Massachusetts is among the nation's most liberal states, and the candidates made it clear that a Brown victory likely would kill the Democrats' health care push in the Senate. Democrats now must ask: Did Massachusetts voters register their discontent based on a decent understanding of the complex health care legislation? Or did conservatives do a better job of framing and spinning the debate, starting with raucous public meetings in August that caught Democrats flat-footed with bogus claims of "death panels"?
The latest AP-GfK poll showed an even split between Americans who support the health care package and those who oppose it. But Republican lawmakers say Brown's victory proves that public intensity and momentum are on their side, and they plan to build on it throughout the year. Jon Cowan, president of the Democratic-leaning group Third Way, said centrist and independent voters in 2006 and 2008 were lending their support to Democrats, not granting it permanently. Their message on Tuesday, he said, is "you must hear our concerns and address them seriously if you want our long-term support." So far, Cowan said, they "still need significant convincing."
Obama's campaign clout also will be questioned, although he has ample time to regroup before his 2012 re-election bid.
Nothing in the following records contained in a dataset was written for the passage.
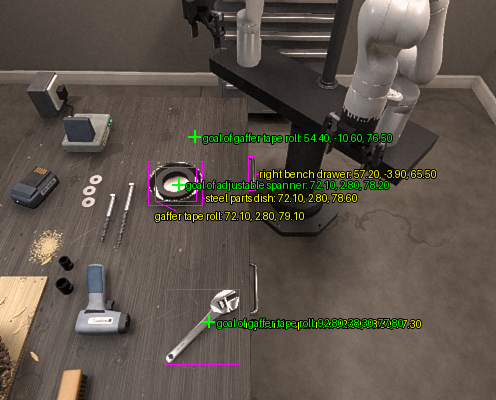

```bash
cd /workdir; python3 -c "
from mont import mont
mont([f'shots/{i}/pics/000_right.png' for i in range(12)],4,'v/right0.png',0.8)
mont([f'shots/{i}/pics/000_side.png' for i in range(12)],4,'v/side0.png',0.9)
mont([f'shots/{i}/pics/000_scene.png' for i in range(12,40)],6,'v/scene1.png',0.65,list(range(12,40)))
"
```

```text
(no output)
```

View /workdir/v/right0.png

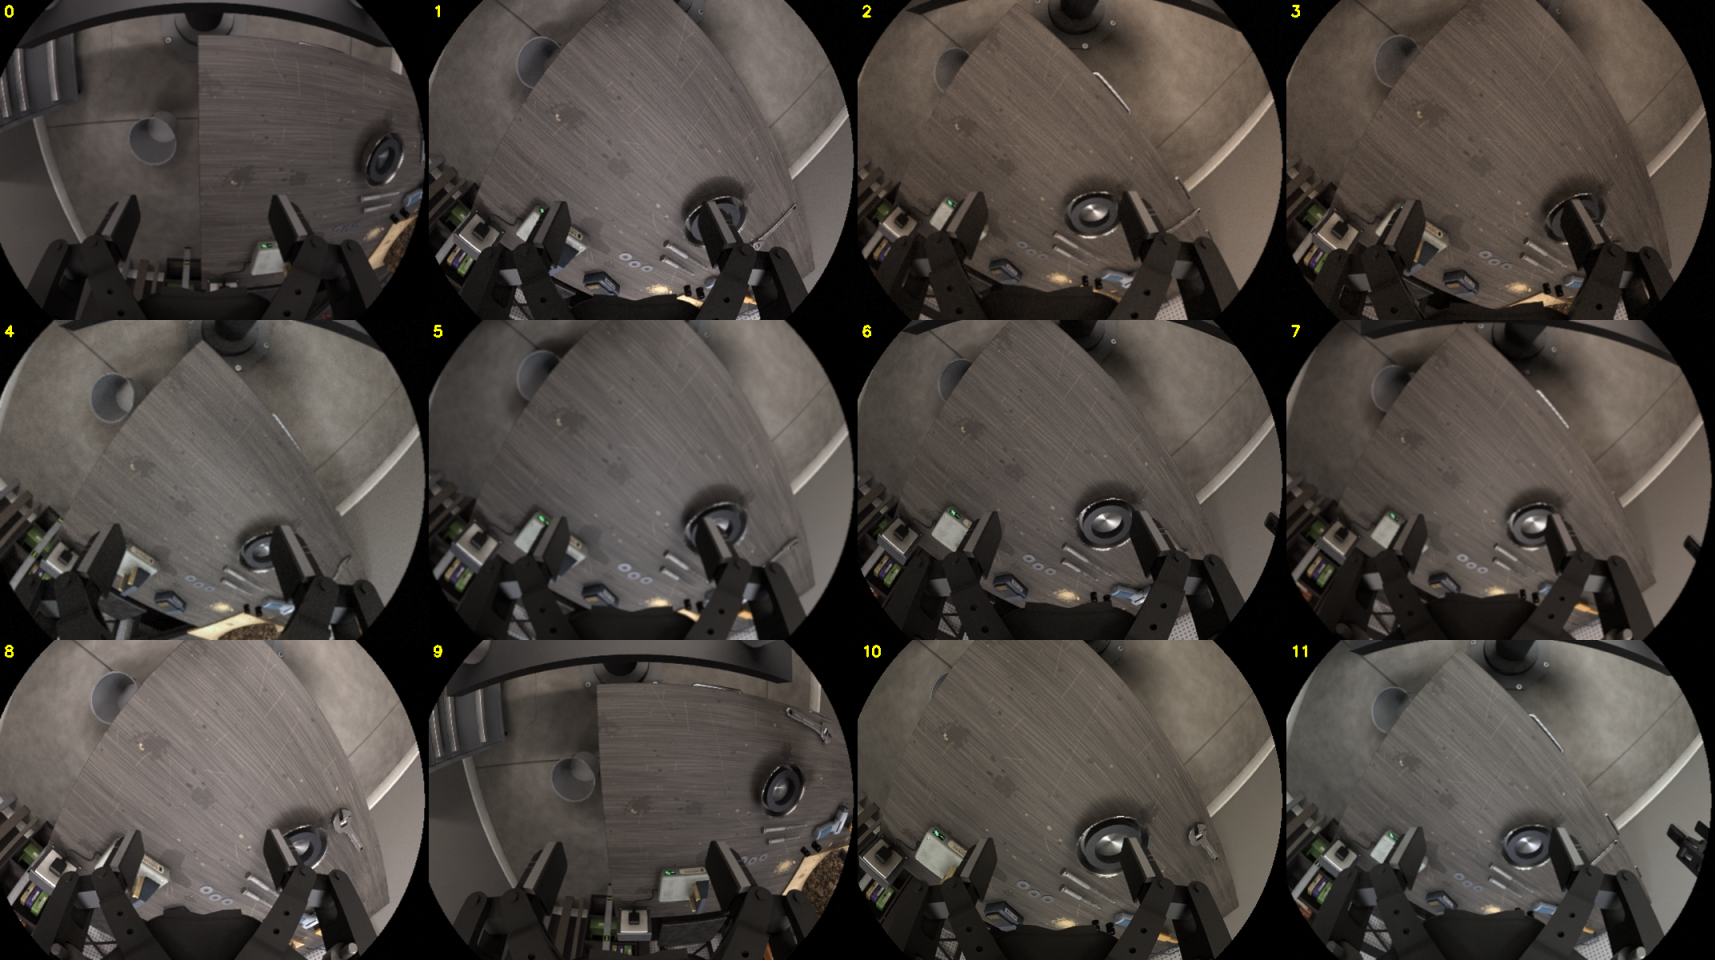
Surveys show that many Americans hold a dimmer view of government as an institution than they do of the president as an individual. The AP-GfK poll found Obama's approval rating at 56 percent, about the same as in October. But approval of his handling of specific issues, including health care, is considerably lower. Underscoring the deep and persistent doubts that Americans seem to have about their government, a slight majority still thinks the nation is on the wrong track. The number ran as high as 78 percent just before Obama defeated John McCain in 2008.
But Obama and the Democratic-controlled Congress have been unable to keep the wrong-track number below 50 percent, according to polls that ask the question every month or so. That's about the average finding from 2003 through 2005, and better than the results from 2006 to 2008. If Democrats can find the tiniest of silver linings in Tuesday's results, it's this: Massachusetts pollsters detected a strong anti-incumbent mood among voters, which could hurt Republicans as well as Democrats. On Tuesday, it mainly hurt Coakley, because her party dominates state politics. In November, hundreds of Republican senators, House members, governors and other state officials will seek re-election nationwide, and a big anti-incumbent wave might sweep them out with their Democratic brethren.
So while the blame game in Massachusetts continues, it is clear that Brown’s victory is something for Republicans to celebrate for the moment and Coakley’s lost is a signal for Democrats to rethink some of their policies in Washington. However if both Democrats and Republicans look at the 2006 midterm elections until now and see how independent voters are voting they will realize that these voters are growing and more of them are tired of the status quo and are voting for non-incumbent candidates or candidates of the opposite party in control of state governments. Also since the 2006 midterm elections, American voters are leaning more toward candidates who campaign on their own message and not the talking points of a political party or a political ideology.
Thus 2010 might not be the year of the Republicans or the year of Democrats losing their huge majority but it might be the year of the Independent/Moderate movement who want politicians who are willing to campaign and work from the center instead of from the far right or far left because that just hasn’t worked to solve our nation’s issues.